I am just learning of new technologies for sustainable houses and other buildings. A new science building at Oberlin College, where my daughter is a student, is currently under construction and will be environmentally friendly. Buildings can be designed to use people-energy as part of the heating source. Photovoltaic cells can actively transform sunshine into energy. Why can’t West Virginia get involved in producing earth-friendly products for building and maintaining homes? Why can’t we be a leader in showing how to cooperate with the earth instead of leading in its exploitation ?

We need places in this world where we can be made whole, where we can rest ourselves so that we can blossom and grow. West Virginia is such a place. It is a gem of creation. Much of it is still wild and wonderful, inviting us to love and appreciate life. Growing up in the hills taught me that all life is sacred. I want to come back here and live for the long haul, not just for a year. However, I have difficulty breathing in the Kanawha Valley. Ongoing sinus and respiratory infections that accompany living here are not fun. When my daughter visits, her asthma flares up requiring her to take medication in order to breathe properly. We are not alone with these problems. They should not happen. They can be solved.

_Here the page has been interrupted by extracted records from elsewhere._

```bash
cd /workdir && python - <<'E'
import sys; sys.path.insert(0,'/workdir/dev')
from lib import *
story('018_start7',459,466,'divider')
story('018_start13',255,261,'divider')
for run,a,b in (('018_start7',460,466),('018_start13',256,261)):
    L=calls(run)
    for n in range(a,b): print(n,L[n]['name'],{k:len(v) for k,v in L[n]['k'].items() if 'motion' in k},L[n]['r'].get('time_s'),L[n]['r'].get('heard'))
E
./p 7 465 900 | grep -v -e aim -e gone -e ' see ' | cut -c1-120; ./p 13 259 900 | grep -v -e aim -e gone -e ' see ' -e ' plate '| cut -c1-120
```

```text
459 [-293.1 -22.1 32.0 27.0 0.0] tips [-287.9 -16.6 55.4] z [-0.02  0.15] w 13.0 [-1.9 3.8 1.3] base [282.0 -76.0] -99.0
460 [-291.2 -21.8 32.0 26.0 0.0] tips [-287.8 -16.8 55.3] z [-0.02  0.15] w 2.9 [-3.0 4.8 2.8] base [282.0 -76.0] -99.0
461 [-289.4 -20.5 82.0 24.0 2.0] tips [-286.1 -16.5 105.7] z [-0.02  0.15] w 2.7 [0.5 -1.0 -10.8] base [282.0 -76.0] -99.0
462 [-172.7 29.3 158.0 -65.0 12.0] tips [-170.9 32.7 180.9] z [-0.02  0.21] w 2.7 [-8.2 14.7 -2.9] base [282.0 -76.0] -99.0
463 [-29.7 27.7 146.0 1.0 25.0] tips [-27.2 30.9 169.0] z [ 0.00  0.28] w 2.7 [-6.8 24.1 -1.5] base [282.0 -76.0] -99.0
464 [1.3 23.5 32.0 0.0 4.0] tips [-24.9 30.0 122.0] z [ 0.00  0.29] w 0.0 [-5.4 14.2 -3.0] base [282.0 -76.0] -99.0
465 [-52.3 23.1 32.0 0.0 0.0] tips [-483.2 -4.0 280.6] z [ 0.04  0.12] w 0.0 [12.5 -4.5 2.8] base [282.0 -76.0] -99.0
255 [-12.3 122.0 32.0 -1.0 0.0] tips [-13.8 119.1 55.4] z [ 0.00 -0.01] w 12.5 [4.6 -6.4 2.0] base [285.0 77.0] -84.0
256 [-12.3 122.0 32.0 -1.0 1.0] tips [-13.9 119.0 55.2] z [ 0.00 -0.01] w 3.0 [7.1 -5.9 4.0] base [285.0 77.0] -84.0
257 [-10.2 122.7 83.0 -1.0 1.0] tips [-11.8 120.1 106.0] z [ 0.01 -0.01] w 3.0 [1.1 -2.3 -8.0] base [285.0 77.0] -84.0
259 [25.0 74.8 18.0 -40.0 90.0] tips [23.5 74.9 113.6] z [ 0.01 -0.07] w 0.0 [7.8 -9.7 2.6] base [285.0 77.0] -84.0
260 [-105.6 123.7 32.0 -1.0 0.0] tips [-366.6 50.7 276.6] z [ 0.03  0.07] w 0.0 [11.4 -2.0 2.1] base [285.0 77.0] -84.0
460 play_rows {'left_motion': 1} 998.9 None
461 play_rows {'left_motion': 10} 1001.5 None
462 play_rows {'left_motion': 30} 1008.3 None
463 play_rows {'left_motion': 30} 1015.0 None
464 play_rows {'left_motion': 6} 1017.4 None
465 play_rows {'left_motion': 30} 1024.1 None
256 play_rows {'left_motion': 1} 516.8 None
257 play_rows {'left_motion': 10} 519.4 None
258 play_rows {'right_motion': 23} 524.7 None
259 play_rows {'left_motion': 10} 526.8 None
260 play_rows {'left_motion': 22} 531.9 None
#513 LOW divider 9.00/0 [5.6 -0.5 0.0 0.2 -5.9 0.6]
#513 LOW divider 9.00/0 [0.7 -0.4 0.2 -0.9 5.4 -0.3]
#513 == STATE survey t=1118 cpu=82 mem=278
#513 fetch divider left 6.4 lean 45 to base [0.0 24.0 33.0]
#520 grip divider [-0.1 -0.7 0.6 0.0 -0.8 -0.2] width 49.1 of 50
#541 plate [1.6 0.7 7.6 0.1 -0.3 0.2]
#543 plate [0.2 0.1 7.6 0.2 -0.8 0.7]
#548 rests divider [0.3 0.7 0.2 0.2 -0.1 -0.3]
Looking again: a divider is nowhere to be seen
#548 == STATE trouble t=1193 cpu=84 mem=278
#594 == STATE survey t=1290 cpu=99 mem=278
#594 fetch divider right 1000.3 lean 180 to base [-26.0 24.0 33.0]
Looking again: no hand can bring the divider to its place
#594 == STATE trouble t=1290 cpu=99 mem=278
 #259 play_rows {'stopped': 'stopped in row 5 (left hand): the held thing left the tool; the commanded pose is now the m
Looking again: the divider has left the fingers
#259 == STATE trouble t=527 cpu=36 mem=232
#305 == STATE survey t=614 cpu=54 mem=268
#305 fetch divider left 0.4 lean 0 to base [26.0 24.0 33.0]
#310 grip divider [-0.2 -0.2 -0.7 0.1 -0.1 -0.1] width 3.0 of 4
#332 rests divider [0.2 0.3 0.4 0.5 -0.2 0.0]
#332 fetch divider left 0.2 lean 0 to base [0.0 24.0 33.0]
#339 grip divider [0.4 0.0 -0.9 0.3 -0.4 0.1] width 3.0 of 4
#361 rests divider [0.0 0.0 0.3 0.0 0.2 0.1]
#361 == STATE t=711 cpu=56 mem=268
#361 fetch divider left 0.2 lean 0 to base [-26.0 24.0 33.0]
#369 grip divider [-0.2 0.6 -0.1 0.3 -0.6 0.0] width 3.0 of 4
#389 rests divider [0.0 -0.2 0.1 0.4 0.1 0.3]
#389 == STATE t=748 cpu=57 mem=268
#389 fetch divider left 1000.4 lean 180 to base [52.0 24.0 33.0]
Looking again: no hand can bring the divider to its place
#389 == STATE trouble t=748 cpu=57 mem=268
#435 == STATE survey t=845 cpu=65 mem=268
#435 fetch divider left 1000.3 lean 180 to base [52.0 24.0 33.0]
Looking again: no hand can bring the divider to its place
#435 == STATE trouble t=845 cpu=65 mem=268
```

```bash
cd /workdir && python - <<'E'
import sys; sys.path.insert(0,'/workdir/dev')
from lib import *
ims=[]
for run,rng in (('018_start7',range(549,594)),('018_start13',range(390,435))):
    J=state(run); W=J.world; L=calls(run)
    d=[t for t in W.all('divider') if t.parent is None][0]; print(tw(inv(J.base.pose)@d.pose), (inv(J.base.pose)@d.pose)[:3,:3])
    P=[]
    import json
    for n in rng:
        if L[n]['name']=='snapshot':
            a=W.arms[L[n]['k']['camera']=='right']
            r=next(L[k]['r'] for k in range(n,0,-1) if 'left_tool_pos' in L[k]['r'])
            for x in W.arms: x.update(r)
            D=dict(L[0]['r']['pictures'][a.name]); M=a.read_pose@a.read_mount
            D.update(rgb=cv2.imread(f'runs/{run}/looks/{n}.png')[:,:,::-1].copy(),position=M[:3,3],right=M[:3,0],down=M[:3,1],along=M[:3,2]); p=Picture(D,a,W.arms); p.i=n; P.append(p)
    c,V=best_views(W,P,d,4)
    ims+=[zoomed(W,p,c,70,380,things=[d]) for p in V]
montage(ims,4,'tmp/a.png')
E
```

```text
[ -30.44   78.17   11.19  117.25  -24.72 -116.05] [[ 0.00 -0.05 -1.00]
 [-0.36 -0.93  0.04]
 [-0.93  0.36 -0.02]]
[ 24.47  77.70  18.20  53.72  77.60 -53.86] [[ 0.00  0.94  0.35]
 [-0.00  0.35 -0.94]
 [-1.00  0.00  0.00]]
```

What must we do? The words of Henry Beston from "The Outermost House" give us a guideline for harmonious living.

"Do no dishonor to the earth lest you dishonor the spirit of humanity. Hold your hands out over the earth as over a flame. To all who love her, who open to her the doors of their veins, she gives of her strength, sustaining them with her own measureless tremor of dark life. Touch the earth, love the earth, honor the earth, her plains, her valleys, her hills, and her seas; rest your spirit in her solitary places. For the gifts of life are the earth’s and they are given to all...."

The Reverend Dr. Rose Edington is minister of the Unitarian-Universalist Fellowship in Charleston.